Let’s begin with the experiment that led to coining the term “butterfly effect”. It’s easy to see that, if you can predict the weather, you are in far better shape than if you cannot. Improved weather prediction, from better mathematical models of weather to orbiting satellites, are a reason that the number of people who died in the recent collection of hurricanes is small when compared to the historical statistics; far more people had enough warning to make it to shelter. Bottom line, there are a lot of reasons for wanting to predict the weather, from agriculture to civil defense.
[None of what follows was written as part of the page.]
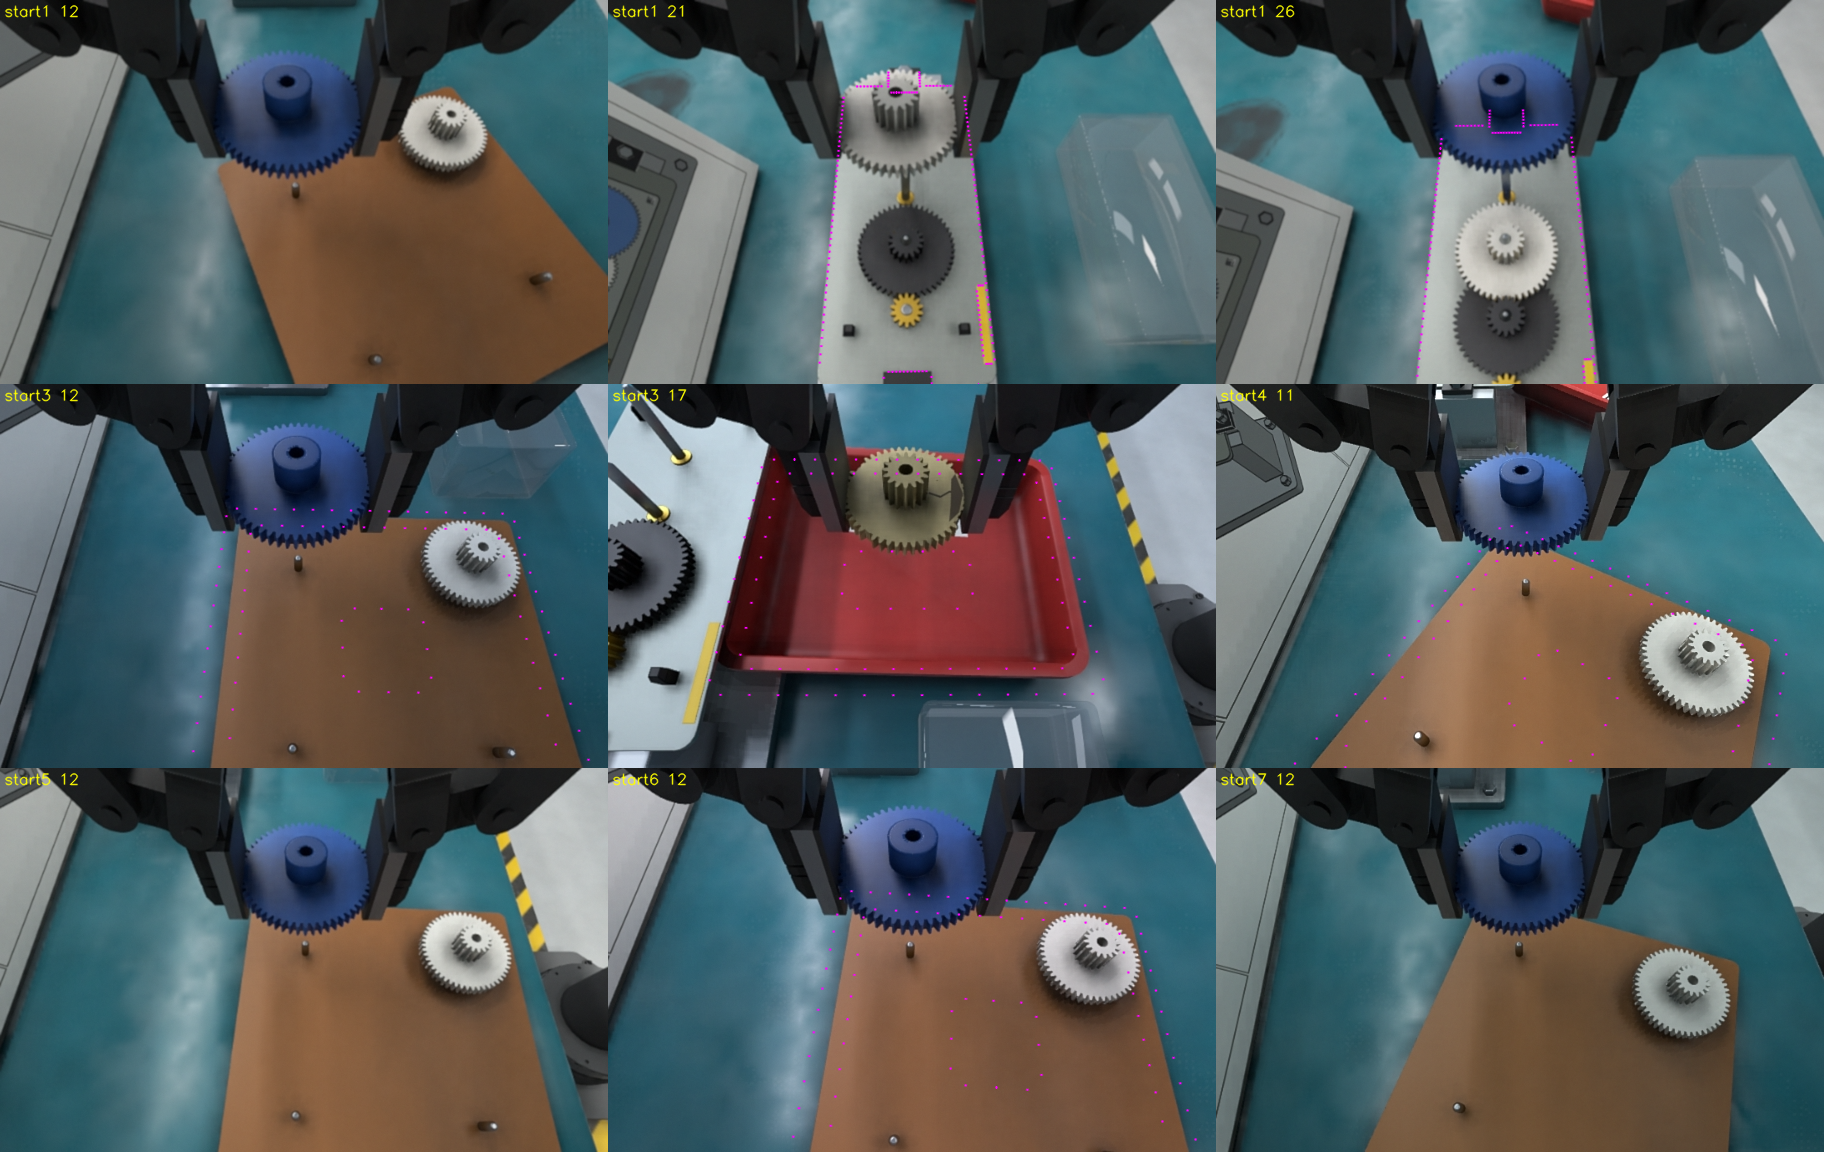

Some time ago, a shiny new model of super computer with the most advanced weather model of the times was being tested. The researchers start with current conditions, as measured by hundreds of weather stations, and then run complex linked differential equation models of heat, moisture, wind velocity, air pressure, etc. into the future to predict the weather. The following experiment changed our view of the world. The researchers ran the model forward 12 weeks, reset everything, changed one wind velocity measurement by a tiny amount (the flap of a butterfly’s wing) and ran forward again. One of these runs ended with calm in Asia while the other predicted a huge typhoon.

This is an example of chaos.

What is chaos? A system is said to exhibit chaos if it depends in a very sensitive way on its starting points or, in math speak, if it exhibits sensitive dependence on initial conditions. An earlier Occupy Math, called Chaos on Purpose looked at logistic chaos.

Suppose we have an island where at most 1,000 goats can live. The measured reproductive rate of the goats on a giant open continent averages 3.8 goats per goat in the original population, per year. The growth model on the island limits goat reproduction on the island because food runs low. The goats will tend to overeat and later many goats starve, after which the plants recover. The population of goats jumps around a lot (most of the deaths take place during the lean winter season).

Running a logistic model experiment for these goats for 20 years tells us that an initial population of 500 goats leads to 809 goats, an initial population of 510 goats leads to 781 goats, an initial population of 520 goats leads to a population of 608 goats, and an initial population of 530 goats leads to a population 373 goats, all after 20 years have passed. Small changes in the initial population lead to bigger differences 20 years later. It also looks, from these four examples, like small increases in the initial population lead to much larger decreases in the 20-years-later populations, but this is more-or-less an illusion. All four experimental populations dropped below 200 and exceeded 900 in the course of the 20 years.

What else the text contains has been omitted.